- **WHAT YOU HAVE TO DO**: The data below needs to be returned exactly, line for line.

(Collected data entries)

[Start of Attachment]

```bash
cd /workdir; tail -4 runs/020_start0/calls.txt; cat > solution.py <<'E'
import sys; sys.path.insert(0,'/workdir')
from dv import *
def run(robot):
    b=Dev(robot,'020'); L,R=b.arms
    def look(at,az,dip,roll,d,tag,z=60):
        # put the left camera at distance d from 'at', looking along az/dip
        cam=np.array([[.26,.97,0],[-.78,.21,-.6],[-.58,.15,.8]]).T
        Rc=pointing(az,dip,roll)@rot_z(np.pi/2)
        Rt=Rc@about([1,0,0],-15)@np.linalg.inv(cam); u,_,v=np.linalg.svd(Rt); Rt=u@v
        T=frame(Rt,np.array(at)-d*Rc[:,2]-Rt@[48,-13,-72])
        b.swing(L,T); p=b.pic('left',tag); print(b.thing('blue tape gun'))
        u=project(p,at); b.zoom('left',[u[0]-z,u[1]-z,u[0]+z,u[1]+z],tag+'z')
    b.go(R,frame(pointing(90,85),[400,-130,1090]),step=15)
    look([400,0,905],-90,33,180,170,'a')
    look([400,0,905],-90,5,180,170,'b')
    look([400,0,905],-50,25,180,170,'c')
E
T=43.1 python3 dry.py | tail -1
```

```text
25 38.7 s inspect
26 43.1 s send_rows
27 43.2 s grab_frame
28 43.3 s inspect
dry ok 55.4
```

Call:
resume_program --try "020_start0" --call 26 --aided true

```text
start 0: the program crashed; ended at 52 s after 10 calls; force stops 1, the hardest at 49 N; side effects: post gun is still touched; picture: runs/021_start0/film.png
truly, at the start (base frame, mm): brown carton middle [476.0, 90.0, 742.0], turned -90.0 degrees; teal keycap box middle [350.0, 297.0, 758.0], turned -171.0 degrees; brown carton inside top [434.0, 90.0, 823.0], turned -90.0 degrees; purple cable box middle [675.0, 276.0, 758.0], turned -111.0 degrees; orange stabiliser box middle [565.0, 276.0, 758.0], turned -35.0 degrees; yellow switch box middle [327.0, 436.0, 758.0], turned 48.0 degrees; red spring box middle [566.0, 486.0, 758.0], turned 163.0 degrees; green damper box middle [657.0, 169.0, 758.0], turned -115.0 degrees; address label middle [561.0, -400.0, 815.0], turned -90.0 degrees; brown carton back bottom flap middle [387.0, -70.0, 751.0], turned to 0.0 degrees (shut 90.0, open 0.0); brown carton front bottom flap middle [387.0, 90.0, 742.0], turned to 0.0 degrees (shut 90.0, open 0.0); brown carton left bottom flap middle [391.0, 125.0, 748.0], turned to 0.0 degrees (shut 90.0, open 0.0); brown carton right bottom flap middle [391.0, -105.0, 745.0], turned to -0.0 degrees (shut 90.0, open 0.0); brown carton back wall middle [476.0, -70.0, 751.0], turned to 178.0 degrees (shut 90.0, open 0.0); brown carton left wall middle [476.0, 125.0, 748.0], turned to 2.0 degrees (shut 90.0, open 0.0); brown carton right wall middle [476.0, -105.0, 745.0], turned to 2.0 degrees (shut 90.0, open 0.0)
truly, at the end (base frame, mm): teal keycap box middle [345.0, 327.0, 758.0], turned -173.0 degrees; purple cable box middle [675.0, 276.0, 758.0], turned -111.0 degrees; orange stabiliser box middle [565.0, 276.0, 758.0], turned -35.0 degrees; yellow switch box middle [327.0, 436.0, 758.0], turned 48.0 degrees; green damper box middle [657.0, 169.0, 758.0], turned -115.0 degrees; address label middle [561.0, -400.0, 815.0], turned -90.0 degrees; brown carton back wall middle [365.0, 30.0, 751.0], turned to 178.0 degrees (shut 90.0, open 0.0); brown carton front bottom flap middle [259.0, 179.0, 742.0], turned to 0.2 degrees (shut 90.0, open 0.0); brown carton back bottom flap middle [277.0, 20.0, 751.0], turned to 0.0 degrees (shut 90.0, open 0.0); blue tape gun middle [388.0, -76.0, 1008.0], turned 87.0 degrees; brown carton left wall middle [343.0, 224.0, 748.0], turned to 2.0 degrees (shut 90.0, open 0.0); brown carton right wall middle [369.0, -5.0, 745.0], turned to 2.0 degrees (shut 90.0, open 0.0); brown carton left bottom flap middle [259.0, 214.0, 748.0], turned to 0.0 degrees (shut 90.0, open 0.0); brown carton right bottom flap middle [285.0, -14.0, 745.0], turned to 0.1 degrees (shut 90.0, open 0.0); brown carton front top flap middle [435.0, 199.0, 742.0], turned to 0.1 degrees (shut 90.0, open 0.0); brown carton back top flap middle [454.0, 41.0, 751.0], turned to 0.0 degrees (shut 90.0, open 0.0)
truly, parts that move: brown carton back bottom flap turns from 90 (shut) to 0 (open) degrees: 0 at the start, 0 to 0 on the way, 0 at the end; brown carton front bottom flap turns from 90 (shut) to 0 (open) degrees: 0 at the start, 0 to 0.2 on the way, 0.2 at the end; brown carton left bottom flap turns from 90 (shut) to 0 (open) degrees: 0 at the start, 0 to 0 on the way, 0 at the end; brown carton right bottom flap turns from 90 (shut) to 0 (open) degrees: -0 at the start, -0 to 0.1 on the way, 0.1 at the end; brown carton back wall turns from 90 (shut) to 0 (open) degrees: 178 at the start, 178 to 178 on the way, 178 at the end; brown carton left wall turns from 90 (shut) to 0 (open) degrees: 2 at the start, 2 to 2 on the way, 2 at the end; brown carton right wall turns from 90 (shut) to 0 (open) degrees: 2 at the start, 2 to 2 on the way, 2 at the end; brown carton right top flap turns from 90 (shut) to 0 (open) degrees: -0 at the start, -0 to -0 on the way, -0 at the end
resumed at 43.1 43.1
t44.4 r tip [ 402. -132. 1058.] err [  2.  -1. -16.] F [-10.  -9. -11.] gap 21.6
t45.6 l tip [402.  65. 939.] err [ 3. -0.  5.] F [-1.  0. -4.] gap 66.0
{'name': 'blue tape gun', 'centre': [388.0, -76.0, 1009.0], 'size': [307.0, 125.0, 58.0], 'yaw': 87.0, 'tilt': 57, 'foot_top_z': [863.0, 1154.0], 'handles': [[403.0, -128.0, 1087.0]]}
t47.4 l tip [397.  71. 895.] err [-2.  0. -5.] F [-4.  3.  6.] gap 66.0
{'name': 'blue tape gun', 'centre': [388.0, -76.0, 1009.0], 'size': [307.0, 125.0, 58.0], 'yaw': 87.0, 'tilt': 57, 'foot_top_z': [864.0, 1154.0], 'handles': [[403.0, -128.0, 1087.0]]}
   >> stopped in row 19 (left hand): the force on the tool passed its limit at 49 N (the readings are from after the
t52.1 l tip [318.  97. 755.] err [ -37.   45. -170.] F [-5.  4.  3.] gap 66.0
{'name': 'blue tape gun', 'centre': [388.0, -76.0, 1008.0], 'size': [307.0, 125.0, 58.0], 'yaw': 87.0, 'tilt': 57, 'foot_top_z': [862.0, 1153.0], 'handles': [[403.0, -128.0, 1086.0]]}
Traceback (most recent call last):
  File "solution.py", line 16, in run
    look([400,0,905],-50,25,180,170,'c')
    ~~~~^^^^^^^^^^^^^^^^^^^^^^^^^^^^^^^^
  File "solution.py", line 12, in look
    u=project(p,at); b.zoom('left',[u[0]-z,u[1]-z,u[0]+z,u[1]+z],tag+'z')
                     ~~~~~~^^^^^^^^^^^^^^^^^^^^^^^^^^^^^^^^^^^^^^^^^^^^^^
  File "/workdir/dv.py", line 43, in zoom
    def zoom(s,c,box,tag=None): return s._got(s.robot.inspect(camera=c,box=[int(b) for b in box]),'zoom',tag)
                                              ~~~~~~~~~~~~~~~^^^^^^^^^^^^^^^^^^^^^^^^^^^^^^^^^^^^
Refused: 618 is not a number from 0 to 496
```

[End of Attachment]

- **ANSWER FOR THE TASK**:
```bash
cd /workdir; tail -4 runs/020_start0/calls.txt; cat > solution.py <<'E'
import sys; sys.path.insert(0,'/workdir')
from dv import *
def run(robot):
    b=Dev(robot,'020'); L,R=b.arms
    def look(at,az,dip,roll,d,tag,z=60):
        # put the left camera at distance d from 'at', looking along az/dip
        cam=np.array([[.26,.97,0],[-.78,.21,-.6],[-.58,.15,.8]]).T
        Rc=pointing(az,dip,roll)@rot_z(np.pi/2)
        Rt=Rc@about([1,0,0],-15)@np.linalg.inv(cam); u,_,v=np.linalg.svd(Rt); Rt=u@v
        T=frame(Rt,np.array(at)-d*Rc[:,2]-Rt@[48,-13,-72])
        b.swing(L,T); p=b.pic('left',tag); print(b.thing('blue tape gun'))
        u=project(p,at); b.zoom('left',[u[0]-z,u[1]-z,u[0]+z,u[1]+z],tag+'z')
    b.go(R,frame(pointing(90,85),[400,-130,1090]),step=15)
    look([400,0,905],-90,33,180,170,'a')
    look([400,0,905],-90,5,180,170,'b')
    look([400,0,905],-50,25,180,170,'c')
E
T=43.1 python3 dry.py | tail -1
```

```text
25 38.7 s inspect
26 43.1 s send_rows
27 43.2 s grab_frame
28 43.3 s inspect
dry ok 55.4
```

Call:
resume_program --try "020_start0" --call 26 --aided true

```text
start 0: the program crashed; ended at 52 s after 10 calls; force stops 1, the hardest at 49 N; side effects: post gun is still touched; picture: runs/021_start0/film.png
truly, at the start (base frame, mm): brown carton middle [476.0, 90.0, 742.0], turned -90.0 degrees; teal keycap box middle [350.0, 297.0, 758.0], turned -171.0 degrees; brown carton inside top [434.0, 90.0, 823.0], turned -90.0 degrees; purple cable box middle [675.0, 276.0, 758.0], turned -111.0 degrees; orange stabiliser box middle [565.0, 276.0, 758.0], turned -35.0 degrees; yellow switch box middle [327.0, 436.0, 758.0], turned 48.0 degrees; red spring box middle [566.0, 486.0, 758.0], turned 163.0 degrees; green damper box middle [657.0, 169.0, 758.0], turned -115.0 degrees; address label middle [561.0, -400.0, 815.0], turned -90.0 degrees; brown carton back bottom flap middle [387.0, -70.0, 751.0], turned to 0.0 degrees (shut 90.0, open 0.0); brown carton front bottom flap middle [387.0, 90.0, 742.0], turned to 0.0 degrees (shut 90.0, open 0.0); brown carton left bottom flap middle [391.0, 125.0, 748.0], turned to 0.0 degrees (shut 90.0, open 0.0); brown carton right bottom flap middle [391.0, -105.0, 745.0], turned to -0.0 degrees (shut 90.0, open 0.0); brown carton back wall middle [476.0, -70.0, 751.0], turned to 178.0 degrees (shut 90.0, open 0.0); brown carton left wall middle [476.0, 125.0, 748.0], turned to 2.0 degrees (shut 90.0, open 0.0); brown carton right wall middle [476.0, -105.0, 745.0], turned to 2.0 degrees (shut 90.0, open 0.0)
truly, at the end (base frame, mm): teal keycap box middle [345.0, 327.0, 758.0], turned -173.0 degrees; purple cable box middle [675.0, 276.0, 758.0], turned -111.0 degrees; orange stabiliser box middle [565.0, 276.0, 758.0], turned -35.0 degrees; yellow switch box middle [327.0, 436.0, 758.0], turned 48.0 degrees; green damper box middle [657.0, 169.0, 758.0], turned -115.0 degrees; address label middle [561.0, -400.0, 815.0], turned -90.0 degrees; brown carton back wall middle [365.0, 30.0, 751.0], turned to 178.0 degrees (shut 90.0, open 0.0); brown carton front bottom flap middle [259.0, 179.0, 742.0], turned to 0.2 degrees (shut 90.0, open 0.0); brown carton back bottom flap middle [277.0, 20.0, 751.0], turned to 0.0 degrees (shut 90.0, open 0.0); blue tape gun middle [388.0, -76.0, 1008.0], turned 87.0 degrees; brown carton left wall middle [343.0, 224.0, 748.0], turned to 2.0 degrees (shut 90.0, open 0.0); brown carton right wall middle [369.0, -5.0, 745.0], turned to 2.0 degrees (shut 90.0, open 0.0); brown carton left bottom flap middle [259.0, 214.0, 748.0], turned to 0.0 degrees (shut 90.0, open 0.0); brown carton right bottom flap middle [285.0, -14.0, 745.0], turned to 0.1 degrees (shut 90.0, open 0.0); brown carton front top flap middle [435.0, 199.0, 742.0], turned to 0.1 degrees (shut 90.0, open 0.0); brown carton back top flap middle [454.0, 41.0, 751.0], turned to 0.0 degrees (shut 90.0, open 0.0)
truly, parts that move: brown carton back bottom flap turns from 90 (shut) to 0 (open) degrees: 0 at the start, 0 to 0 on the way, 0 at the end; brown carton front bottom flap turns from 90 (shut) to 0 (open) degrees: 0 at the start, 0 to 0.2 on the way, 0.2 at the end; brown carton left bottom flap turns from 90 (shut) to 0 (open) degrees: 0 at the start, 0 to 0 on the way, 0 at the end; brown carton right bottom flap turns from 90 (shut) to 0 (open) degrees: -0 at the start, -0 to 0.1 on the way, 0.1 at the end; brown carton back wall turns from 90 (shut) to 0 (open) degrees: 178 at the start, 178 to 178 on the way, 178 at the end; brown carton left wall turns from 90 (shut) to 0 (open) degrees: 2 at the start, 2 to 2 on the way, 2 at the end; brown carton right wall turns from 90 (shut) to 0 (open) degrees: 2 at the start, 2 to 2 on the way, 2 at the end; brown carton right top flap turns from 90 (shut) to 0 (open) degrees: -0 at the start, -0 to -0 on the way, -0 at the end
resumed at 43.1 43.1
t44.4 r tip [ 402. -132. 1058.] err [  2.  -1. -16.] F [-10.  -9. -11.] gap 21.6
t45.6 l tip [402.  65. 939.] err [ 3. -0.  5.] F [-1.  0. -4.] gap 66.0
{'name': 'blue tape gun', 'centre': [388.0, -76.0, 1009.0], 'size': [307.0, 125.0, 58.0], 'yaw': 87.0, 'tilt': 57, 'foot_top_z': [863.0, 1154.0], 'handles': [[403.0, -128.0, 1087.0]]}
t47.4 l tip [397.  71. 895.] err [-2.  0. -5.] F [-4.  3.  6.] gap 66.0
{'name': 'blue tape gun', 'centre': [388.0, -76.0, 1009.0], 'size': [307.0, 125.0, 58.0], 'yaw': 87.0, 'tilt': 57, 'foot_top_z': [864.0, 1154.0], 'handles': [[403.0, -128.0, 1087.0]]}
   >> stopped in row 19 (left hand): the force on the tool passed its limit at 49 N (the readings are from after the
t52.1 l tip [318.  97. 755.] err [ -37.   45. -170.] F [-5.  4.  3.] gap 66.0
{'name': 'blue tape gun', 'centre': [388.0, -76.0, 1008.0], 'size': [307.0, 125.0, 58.0], 'yaw': 87.0, 'tilt': 57, 'foot_top_z': [862.0, 1153.0], 'handles': [[403.0, -128.0, 1086.0]]}
Traceback (most recent call last):
  File "solution.py", line 16, in run
    look([400,0,905],-50,25,180,170,'c')
    ~~~~^^^^^^^^^^^^^^^^^^^^^^^^^^^^^^^^
  File "solution.py", line 12, in look
    u=project(p,at); b.zoom('left',[u[0]-z,u[1]-z,u[0]+z,u[1]+z],tag+'z')
                     ~~~~~~^^^^^^^^^^^^^^^^^^^^^^^^^^^^^^^^^^^^^^^^^^^^^^
  File "/workdir/dv.py", line 43, in zoom
    def zoom(s,c,box,tag=None): return s._got(s.robot.inspect(camera=c,box=[int(b) for b in box]),'zoom',tag)
                                              ~~~~~~~~~~~~~~~^^^^^^^^^^^^^^^^^^^^^^^^^^^^^^^^^^^^
Refused: 618 is not a number from 0 to 496
```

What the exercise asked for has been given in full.